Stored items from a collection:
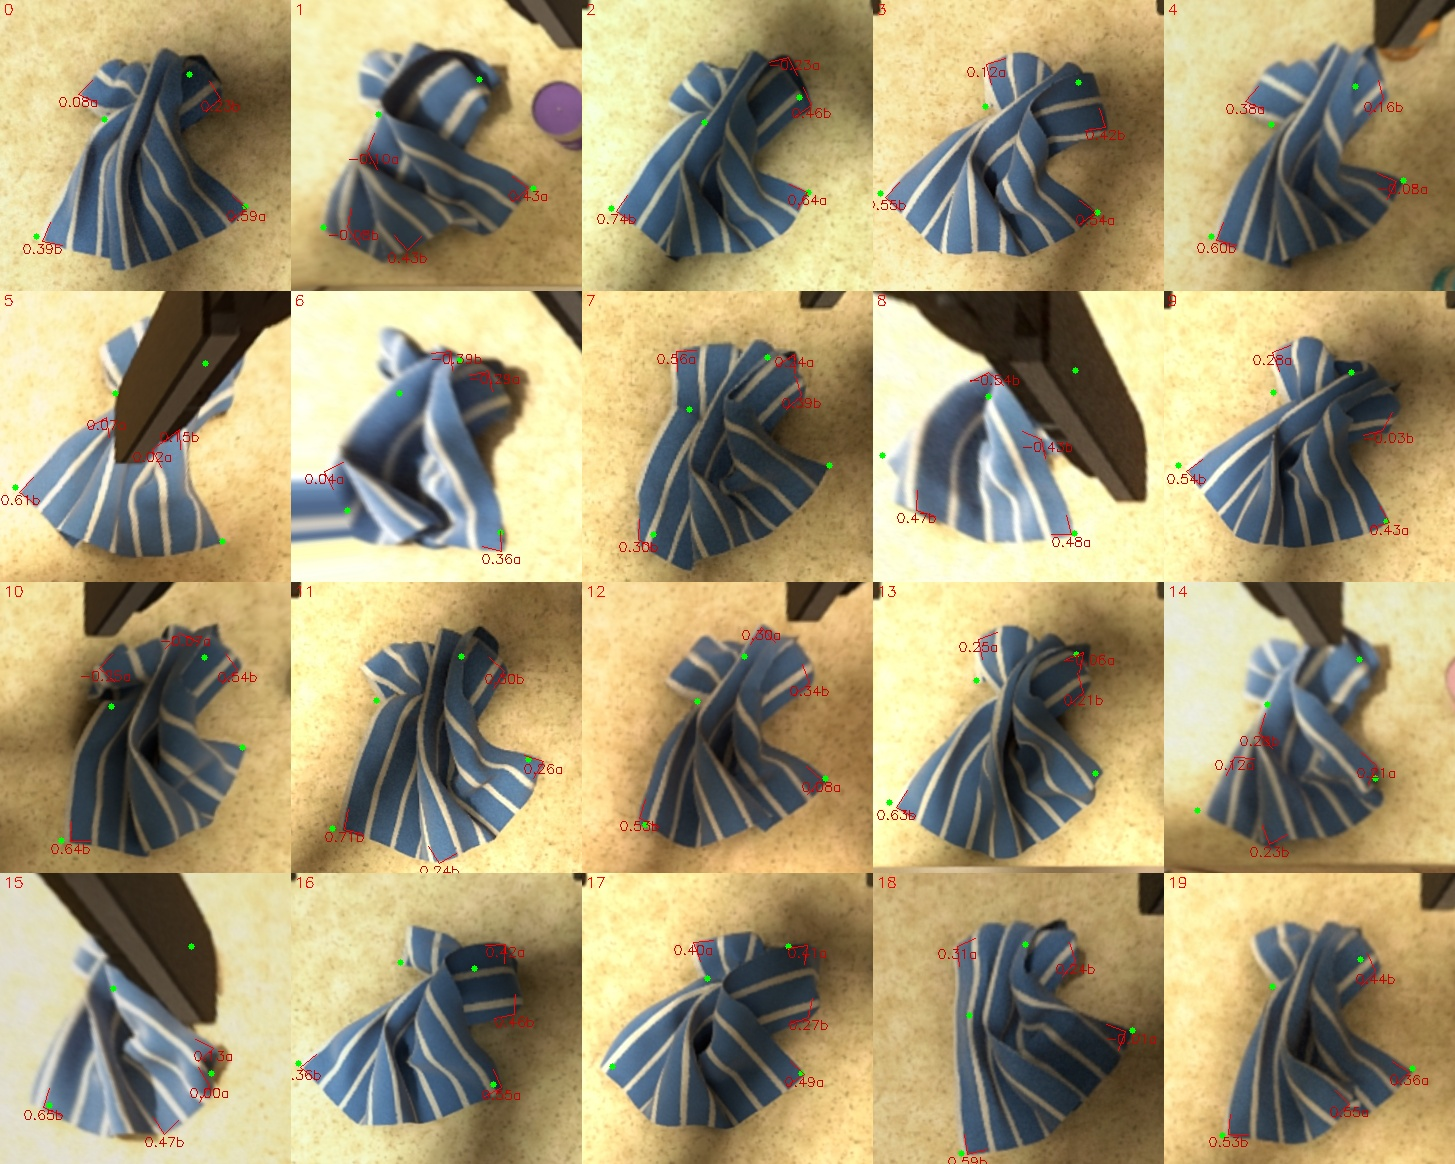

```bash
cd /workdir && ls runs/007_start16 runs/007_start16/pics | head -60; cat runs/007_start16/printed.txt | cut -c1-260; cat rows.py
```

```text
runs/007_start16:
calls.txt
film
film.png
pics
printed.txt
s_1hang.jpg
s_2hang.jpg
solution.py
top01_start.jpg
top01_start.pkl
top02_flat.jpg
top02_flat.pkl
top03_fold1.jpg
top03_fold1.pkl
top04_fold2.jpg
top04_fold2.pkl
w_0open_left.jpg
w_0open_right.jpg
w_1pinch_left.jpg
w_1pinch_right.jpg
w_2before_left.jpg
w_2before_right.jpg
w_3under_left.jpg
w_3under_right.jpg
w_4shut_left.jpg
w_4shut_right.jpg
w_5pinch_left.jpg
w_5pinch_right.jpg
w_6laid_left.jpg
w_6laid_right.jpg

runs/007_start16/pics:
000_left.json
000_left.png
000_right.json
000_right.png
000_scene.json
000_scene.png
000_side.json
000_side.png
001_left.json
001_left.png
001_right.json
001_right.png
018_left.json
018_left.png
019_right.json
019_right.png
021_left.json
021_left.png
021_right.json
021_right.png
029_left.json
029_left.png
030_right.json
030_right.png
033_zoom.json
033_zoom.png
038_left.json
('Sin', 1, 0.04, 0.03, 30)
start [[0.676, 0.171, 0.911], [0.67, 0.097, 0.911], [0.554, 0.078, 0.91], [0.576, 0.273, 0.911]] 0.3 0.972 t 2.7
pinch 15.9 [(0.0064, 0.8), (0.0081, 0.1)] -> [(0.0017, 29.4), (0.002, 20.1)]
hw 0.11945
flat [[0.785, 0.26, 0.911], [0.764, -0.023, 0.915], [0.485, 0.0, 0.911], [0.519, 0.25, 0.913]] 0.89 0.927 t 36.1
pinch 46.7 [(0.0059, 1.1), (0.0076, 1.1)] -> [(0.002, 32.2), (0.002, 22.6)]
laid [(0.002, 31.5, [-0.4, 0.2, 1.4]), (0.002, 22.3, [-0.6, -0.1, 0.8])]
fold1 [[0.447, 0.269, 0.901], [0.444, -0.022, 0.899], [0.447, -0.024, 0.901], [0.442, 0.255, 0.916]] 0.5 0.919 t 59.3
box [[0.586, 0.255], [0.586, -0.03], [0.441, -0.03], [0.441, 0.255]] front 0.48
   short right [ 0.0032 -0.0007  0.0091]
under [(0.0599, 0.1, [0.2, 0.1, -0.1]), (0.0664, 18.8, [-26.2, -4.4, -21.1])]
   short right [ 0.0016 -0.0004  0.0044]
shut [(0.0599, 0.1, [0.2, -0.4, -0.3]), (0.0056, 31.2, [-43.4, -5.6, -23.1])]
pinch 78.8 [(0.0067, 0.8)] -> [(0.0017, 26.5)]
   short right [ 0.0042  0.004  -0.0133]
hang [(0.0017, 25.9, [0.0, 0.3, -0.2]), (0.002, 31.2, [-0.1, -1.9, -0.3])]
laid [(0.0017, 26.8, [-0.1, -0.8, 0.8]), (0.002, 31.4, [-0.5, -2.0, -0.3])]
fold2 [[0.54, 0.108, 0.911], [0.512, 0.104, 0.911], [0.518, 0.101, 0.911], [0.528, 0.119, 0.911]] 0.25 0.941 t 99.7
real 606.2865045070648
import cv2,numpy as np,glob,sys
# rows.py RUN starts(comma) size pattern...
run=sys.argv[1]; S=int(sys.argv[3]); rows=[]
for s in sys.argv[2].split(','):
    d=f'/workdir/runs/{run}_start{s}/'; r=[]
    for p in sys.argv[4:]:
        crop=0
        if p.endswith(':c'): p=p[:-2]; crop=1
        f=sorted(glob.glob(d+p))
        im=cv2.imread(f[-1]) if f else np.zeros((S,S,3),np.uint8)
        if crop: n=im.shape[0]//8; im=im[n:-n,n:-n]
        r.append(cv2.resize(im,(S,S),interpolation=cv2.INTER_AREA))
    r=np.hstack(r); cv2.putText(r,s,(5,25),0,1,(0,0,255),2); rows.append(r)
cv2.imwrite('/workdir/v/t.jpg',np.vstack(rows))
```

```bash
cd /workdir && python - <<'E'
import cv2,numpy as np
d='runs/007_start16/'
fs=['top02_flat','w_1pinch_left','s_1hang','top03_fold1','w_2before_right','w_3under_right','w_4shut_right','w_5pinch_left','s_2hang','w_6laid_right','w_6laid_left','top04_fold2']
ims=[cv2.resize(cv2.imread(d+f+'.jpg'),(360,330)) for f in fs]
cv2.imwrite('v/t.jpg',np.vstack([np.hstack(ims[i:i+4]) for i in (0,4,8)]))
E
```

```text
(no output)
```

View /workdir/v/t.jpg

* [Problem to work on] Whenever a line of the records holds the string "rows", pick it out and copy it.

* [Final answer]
cd /workdir && ls runs/007_start16 runs/007_start16/pics | head -60; cat runs/007_start16/printed.txt | cut -c1-260; cat rows.py
# rows.py RUN starts(comma) size pattern...
run=sys.argv[1]; S=int(sys.argv[3]); rows=[]
    r=np.hstack(r); cv2.putText(r,s,(5,25),0,1,(0,0,255),2); rows.append(r)
cv2.imwrite('/workdir/v/t.jpg',np.vstack(rows))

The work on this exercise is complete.